Je veux manger du Topalov

Comment arrêter ce champion du monde ? Voyons, il gagne les tournois comme pratiquement jamais des champions ne l’ont fait : il perd des parties, beaucoup plus que ce que les tournois fermés plan-plan nous ont habitués. Il gagne. Il gagne. Et regagne. Son fantastique « retour » n’est pas vraiment un retour. C’est pas du jeu puisque dans un tournoi fermé, on connaît l’ordre de ses adversaires la veille de la première partie. Mais pour Topi, ça n’a pas d’importance, il a toujours foncé tête baissée.
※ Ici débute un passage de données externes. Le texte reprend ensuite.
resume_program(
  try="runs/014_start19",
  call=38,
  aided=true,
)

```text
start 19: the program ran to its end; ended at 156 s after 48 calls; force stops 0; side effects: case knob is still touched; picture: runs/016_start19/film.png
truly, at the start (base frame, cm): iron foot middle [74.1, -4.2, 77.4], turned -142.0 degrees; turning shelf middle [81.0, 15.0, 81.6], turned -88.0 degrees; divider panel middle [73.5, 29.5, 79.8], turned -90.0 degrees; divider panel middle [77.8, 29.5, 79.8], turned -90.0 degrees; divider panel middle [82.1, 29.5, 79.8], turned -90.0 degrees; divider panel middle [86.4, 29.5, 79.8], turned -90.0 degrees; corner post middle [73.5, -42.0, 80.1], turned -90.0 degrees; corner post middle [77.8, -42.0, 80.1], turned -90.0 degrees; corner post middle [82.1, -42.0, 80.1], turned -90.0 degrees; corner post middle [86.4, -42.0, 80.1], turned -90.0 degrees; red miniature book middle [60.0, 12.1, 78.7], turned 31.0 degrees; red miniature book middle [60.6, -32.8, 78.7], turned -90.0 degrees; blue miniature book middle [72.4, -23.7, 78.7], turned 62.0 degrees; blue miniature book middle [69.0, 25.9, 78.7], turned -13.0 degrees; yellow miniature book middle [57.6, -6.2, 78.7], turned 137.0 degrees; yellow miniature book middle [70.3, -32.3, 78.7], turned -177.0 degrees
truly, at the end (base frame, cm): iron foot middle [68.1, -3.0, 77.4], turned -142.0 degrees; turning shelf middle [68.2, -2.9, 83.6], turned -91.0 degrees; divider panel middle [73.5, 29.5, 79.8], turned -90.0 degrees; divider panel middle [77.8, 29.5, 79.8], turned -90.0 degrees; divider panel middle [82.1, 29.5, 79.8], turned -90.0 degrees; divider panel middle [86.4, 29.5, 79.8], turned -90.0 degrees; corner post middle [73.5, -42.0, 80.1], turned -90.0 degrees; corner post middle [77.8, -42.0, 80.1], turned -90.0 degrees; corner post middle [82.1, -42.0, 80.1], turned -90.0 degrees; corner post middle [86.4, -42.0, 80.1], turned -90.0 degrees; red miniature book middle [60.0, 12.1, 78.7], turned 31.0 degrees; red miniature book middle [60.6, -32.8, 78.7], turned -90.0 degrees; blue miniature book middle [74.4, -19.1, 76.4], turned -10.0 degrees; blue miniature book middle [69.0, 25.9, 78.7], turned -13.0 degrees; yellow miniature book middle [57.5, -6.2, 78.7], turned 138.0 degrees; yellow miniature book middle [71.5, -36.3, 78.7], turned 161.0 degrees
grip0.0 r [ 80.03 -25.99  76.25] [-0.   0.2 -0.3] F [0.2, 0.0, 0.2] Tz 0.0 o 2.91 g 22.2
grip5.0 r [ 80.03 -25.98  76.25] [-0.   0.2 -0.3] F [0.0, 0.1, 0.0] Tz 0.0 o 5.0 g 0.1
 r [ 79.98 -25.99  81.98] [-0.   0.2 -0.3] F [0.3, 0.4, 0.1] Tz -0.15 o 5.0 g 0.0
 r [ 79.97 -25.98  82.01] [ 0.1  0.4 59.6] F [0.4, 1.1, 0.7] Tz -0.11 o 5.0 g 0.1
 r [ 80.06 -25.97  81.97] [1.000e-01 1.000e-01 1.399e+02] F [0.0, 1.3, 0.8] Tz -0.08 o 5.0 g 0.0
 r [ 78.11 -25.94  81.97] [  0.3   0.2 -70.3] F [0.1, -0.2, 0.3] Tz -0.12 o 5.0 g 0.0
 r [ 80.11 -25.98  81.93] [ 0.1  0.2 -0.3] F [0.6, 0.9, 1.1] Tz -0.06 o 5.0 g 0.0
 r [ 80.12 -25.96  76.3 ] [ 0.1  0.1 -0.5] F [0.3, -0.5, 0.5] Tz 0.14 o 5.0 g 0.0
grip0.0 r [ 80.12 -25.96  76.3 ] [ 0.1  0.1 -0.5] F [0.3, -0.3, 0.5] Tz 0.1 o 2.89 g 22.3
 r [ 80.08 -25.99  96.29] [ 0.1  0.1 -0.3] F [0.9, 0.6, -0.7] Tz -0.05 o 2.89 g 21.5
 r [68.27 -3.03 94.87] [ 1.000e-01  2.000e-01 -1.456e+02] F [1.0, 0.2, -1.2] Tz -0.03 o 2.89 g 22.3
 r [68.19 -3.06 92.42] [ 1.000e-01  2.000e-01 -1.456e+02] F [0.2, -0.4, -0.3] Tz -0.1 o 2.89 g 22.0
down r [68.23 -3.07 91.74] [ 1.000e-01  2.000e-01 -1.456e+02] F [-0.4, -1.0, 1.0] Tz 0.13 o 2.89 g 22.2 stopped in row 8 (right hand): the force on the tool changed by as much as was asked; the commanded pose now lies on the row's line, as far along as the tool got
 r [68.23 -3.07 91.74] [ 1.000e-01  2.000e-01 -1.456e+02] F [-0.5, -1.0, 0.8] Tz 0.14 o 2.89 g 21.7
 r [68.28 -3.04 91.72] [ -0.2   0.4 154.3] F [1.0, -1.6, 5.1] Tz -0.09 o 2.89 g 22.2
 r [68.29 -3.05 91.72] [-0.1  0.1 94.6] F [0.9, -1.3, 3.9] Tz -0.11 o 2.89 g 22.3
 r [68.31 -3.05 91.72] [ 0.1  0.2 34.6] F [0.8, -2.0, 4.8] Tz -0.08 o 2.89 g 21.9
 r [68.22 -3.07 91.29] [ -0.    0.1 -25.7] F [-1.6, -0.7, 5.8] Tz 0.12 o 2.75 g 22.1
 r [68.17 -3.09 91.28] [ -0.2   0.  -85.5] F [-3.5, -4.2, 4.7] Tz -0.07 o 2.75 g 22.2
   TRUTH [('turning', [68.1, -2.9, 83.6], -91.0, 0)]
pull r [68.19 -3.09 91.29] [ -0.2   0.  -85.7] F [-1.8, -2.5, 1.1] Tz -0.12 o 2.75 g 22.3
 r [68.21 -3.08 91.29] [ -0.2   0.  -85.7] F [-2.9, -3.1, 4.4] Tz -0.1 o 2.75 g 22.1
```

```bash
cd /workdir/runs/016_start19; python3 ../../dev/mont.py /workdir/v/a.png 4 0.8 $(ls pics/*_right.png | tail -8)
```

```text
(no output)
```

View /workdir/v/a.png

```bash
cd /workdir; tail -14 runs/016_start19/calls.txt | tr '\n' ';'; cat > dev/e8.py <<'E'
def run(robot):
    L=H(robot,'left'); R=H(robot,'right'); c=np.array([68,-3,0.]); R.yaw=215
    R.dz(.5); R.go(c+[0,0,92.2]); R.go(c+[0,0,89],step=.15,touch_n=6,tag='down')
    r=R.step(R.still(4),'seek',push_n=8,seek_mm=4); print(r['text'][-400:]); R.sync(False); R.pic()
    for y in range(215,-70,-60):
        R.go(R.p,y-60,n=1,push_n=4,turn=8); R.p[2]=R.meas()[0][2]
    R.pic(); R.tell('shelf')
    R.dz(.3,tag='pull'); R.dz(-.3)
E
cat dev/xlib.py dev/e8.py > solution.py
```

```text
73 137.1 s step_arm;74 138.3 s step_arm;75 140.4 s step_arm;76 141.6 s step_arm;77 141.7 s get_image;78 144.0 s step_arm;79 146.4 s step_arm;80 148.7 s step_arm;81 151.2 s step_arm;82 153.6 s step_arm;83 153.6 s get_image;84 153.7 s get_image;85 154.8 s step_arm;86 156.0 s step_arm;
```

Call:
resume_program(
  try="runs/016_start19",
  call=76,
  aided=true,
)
Comment en est-il arrivé là maintenant que tout le monde lui fait des courbettes et lui tresse des lauriers ? Eh bien ! en combinant le jeu et l’excellence d’un manager. Topalov a débuté avec son ami MI Silvio Danailov sur le circuit espagnol. Il a moissonné tous les tournois et a donc longtemps et naturellement affûté son style vers l’attaque. D’ami, Silvio est devenu père poule. Et voyant que sa poule prenait du grain, Danailov s’est retiré de la compétition et a mis ses talents au service de ce qui était devenu en quelques années une bête de course. Inutile de le doper, Topalov le fait tout seul : c’est une machine à analyser. Même Danailov n’arrivait pas à l’obliger à se coucher parfois ! Aujourd’hui, Topi sous-traite avec des secondants. Et il arrive tout frais, avec plein d’agressivité. Quitte à perdre. Quitte à beaucoup gagner aussi. C’est ça les échecs modernes : la nulle, connais pas. Tant mieux. Et tant pis pour ces nulles où l’on arrête de jouer à la moindre nouveauté théorique qui fait peur et qui remplissent les pages de L’Informateur... Le génie de Topalov aujourd’hui, c’est qu’à l’instar des Vikings dans Astérix, il ignore la peur. Kasparov admire « ses » prédécesseurs. Il nous a laissé un digne successeur. Car en plus, Topalov nous crache de superbes parties.